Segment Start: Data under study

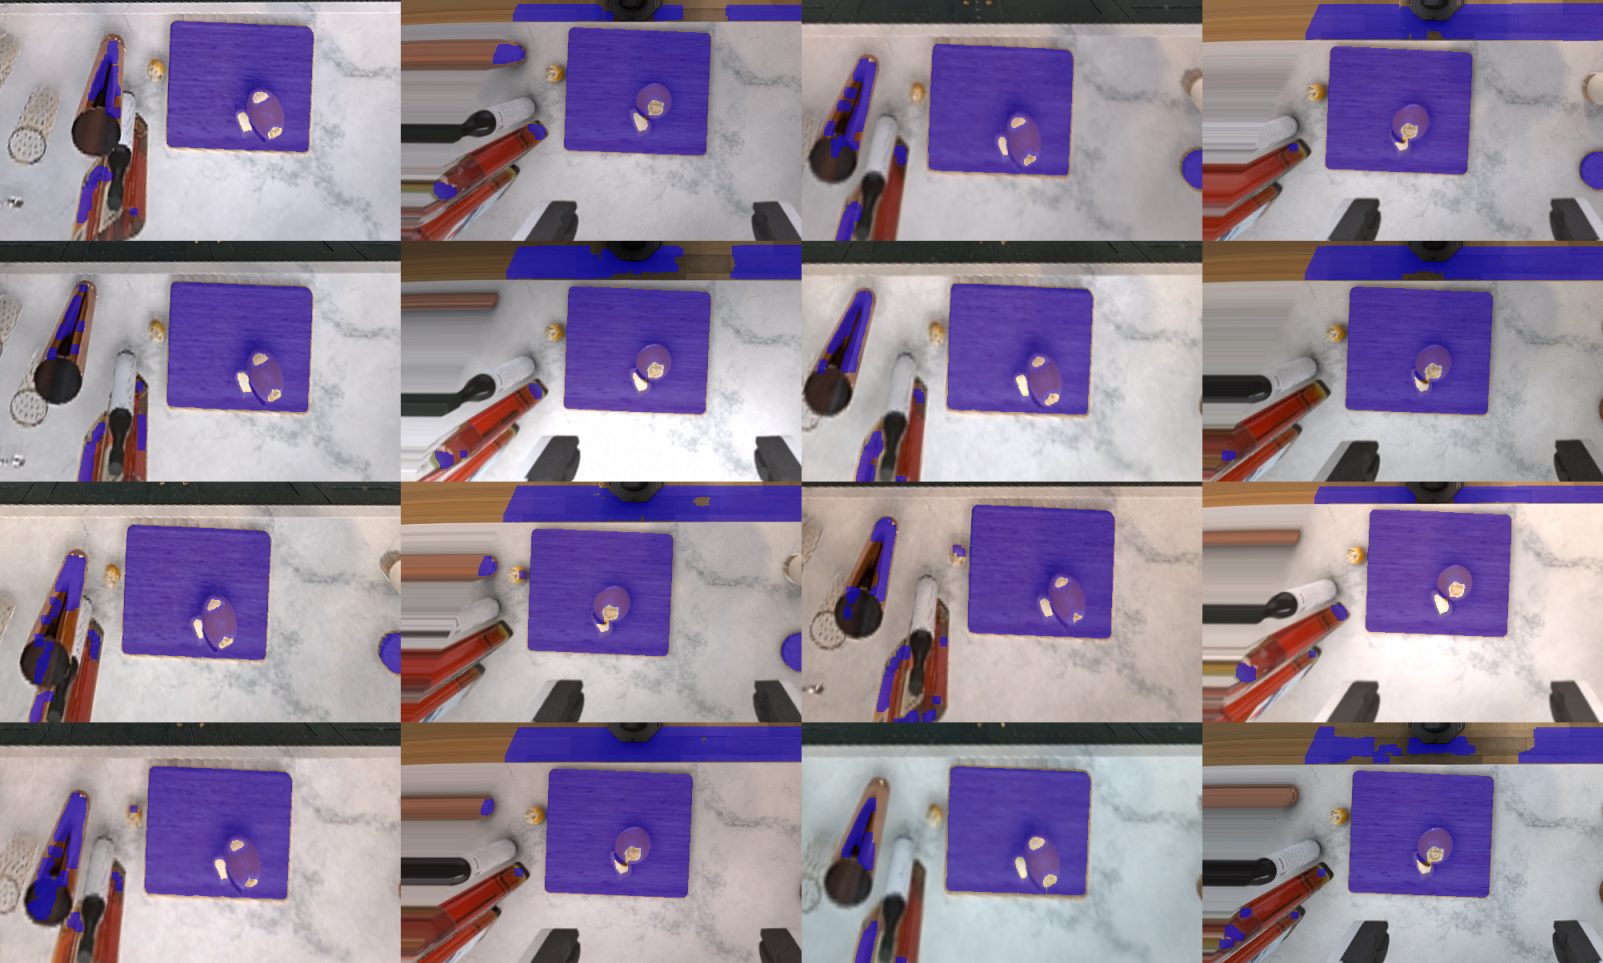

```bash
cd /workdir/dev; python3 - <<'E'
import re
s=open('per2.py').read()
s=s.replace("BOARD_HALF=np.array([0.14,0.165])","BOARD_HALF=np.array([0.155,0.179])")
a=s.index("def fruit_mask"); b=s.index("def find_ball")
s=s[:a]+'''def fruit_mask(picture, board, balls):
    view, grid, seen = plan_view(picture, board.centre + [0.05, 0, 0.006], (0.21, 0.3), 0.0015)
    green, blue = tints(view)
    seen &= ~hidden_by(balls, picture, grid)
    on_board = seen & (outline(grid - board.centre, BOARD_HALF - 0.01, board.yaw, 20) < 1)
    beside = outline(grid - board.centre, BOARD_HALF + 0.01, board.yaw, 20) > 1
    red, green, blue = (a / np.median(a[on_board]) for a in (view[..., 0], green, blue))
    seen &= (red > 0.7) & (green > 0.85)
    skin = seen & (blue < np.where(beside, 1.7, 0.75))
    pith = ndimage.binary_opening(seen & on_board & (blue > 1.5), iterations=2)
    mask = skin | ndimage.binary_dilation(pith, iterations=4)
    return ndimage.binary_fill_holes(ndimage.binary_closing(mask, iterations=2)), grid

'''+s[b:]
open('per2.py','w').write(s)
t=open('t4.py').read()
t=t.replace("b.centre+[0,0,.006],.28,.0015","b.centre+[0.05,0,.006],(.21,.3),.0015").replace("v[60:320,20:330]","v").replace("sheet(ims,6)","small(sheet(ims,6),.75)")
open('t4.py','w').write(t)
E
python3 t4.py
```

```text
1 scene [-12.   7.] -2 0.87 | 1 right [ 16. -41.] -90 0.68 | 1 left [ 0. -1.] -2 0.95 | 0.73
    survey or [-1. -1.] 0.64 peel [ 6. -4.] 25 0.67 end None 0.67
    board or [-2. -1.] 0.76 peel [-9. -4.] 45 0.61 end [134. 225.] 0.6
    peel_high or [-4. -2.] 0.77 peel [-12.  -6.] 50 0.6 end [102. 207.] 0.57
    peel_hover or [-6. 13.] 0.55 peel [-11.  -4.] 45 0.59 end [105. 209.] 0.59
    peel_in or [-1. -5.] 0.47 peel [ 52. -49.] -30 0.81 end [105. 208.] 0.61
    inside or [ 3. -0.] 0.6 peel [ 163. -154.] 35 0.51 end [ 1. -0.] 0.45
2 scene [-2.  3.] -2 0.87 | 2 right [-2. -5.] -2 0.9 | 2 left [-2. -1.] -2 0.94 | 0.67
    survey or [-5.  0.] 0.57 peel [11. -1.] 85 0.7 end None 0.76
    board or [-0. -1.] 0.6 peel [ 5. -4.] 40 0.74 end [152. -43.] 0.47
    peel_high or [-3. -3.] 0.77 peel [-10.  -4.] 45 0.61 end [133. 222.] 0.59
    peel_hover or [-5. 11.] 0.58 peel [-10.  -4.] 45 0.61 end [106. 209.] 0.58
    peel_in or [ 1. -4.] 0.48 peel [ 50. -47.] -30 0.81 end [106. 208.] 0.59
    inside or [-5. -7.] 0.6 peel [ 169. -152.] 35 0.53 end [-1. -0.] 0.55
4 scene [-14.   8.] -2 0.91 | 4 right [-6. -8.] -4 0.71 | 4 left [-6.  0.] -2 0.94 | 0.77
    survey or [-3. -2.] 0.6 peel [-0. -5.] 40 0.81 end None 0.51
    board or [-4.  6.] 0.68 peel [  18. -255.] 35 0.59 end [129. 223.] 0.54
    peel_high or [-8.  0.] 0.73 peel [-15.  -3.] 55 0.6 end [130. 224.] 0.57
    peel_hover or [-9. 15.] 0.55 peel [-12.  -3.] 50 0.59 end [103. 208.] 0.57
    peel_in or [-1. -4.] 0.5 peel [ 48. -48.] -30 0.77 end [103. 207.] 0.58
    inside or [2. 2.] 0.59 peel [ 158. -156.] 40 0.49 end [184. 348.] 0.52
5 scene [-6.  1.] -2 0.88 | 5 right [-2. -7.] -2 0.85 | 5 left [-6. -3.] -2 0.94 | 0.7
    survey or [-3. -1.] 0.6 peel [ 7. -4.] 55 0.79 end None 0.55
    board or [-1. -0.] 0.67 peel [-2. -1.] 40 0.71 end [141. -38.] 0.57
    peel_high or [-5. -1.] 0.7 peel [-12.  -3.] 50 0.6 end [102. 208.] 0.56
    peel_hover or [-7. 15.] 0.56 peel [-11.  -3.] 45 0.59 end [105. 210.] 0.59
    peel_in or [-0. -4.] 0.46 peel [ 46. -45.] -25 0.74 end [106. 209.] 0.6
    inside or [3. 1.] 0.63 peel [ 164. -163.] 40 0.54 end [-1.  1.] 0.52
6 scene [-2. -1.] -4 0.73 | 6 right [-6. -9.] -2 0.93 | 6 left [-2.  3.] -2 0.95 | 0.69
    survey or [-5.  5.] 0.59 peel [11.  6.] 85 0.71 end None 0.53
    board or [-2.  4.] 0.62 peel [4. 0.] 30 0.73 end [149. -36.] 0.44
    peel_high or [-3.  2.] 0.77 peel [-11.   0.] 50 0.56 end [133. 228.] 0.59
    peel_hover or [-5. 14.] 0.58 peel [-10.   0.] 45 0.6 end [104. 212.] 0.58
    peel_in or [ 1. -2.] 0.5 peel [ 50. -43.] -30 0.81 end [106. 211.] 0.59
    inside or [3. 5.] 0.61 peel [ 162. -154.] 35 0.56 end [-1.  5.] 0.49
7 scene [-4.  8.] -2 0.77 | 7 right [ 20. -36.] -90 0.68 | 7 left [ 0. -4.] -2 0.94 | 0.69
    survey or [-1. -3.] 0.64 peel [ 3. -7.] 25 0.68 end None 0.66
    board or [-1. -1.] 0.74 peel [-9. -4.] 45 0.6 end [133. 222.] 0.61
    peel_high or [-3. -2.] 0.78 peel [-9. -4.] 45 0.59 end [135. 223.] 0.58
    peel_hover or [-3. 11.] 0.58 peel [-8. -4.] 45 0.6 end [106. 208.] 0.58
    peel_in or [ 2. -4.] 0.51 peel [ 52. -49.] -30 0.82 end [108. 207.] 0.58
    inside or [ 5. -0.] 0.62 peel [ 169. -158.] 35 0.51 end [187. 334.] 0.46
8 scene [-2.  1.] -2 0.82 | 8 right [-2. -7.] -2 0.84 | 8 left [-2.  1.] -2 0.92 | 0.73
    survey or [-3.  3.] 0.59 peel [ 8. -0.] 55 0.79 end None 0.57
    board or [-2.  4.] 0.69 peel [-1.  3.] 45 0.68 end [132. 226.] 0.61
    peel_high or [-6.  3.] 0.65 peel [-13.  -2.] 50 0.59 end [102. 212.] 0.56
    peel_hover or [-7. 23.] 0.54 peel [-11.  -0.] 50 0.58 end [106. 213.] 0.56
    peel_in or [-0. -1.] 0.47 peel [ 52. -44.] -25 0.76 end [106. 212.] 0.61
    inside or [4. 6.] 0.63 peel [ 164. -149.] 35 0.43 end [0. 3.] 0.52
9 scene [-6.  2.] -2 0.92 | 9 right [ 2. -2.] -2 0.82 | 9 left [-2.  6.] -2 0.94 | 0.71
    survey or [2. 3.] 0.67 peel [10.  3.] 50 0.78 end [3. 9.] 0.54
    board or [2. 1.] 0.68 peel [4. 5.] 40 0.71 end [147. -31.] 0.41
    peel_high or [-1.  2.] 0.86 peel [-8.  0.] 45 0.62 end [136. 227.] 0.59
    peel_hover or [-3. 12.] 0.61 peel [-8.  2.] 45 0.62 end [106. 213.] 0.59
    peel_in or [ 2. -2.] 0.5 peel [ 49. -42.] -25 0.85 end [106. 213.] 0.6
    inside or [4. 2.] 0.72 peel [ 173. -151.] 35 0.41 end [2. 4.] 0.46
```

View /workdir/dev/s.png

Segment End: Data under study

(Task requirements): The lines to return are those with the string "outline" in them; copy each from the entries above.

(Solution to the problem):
    on_board = seen & (outline(grid - board.centre, BOARD_HALF - 0.01, board.yaw, 20) < 1)
    beside = outline(grid - board.centre, BOARD_HALF + 0.01, board.yaw, 20) > 1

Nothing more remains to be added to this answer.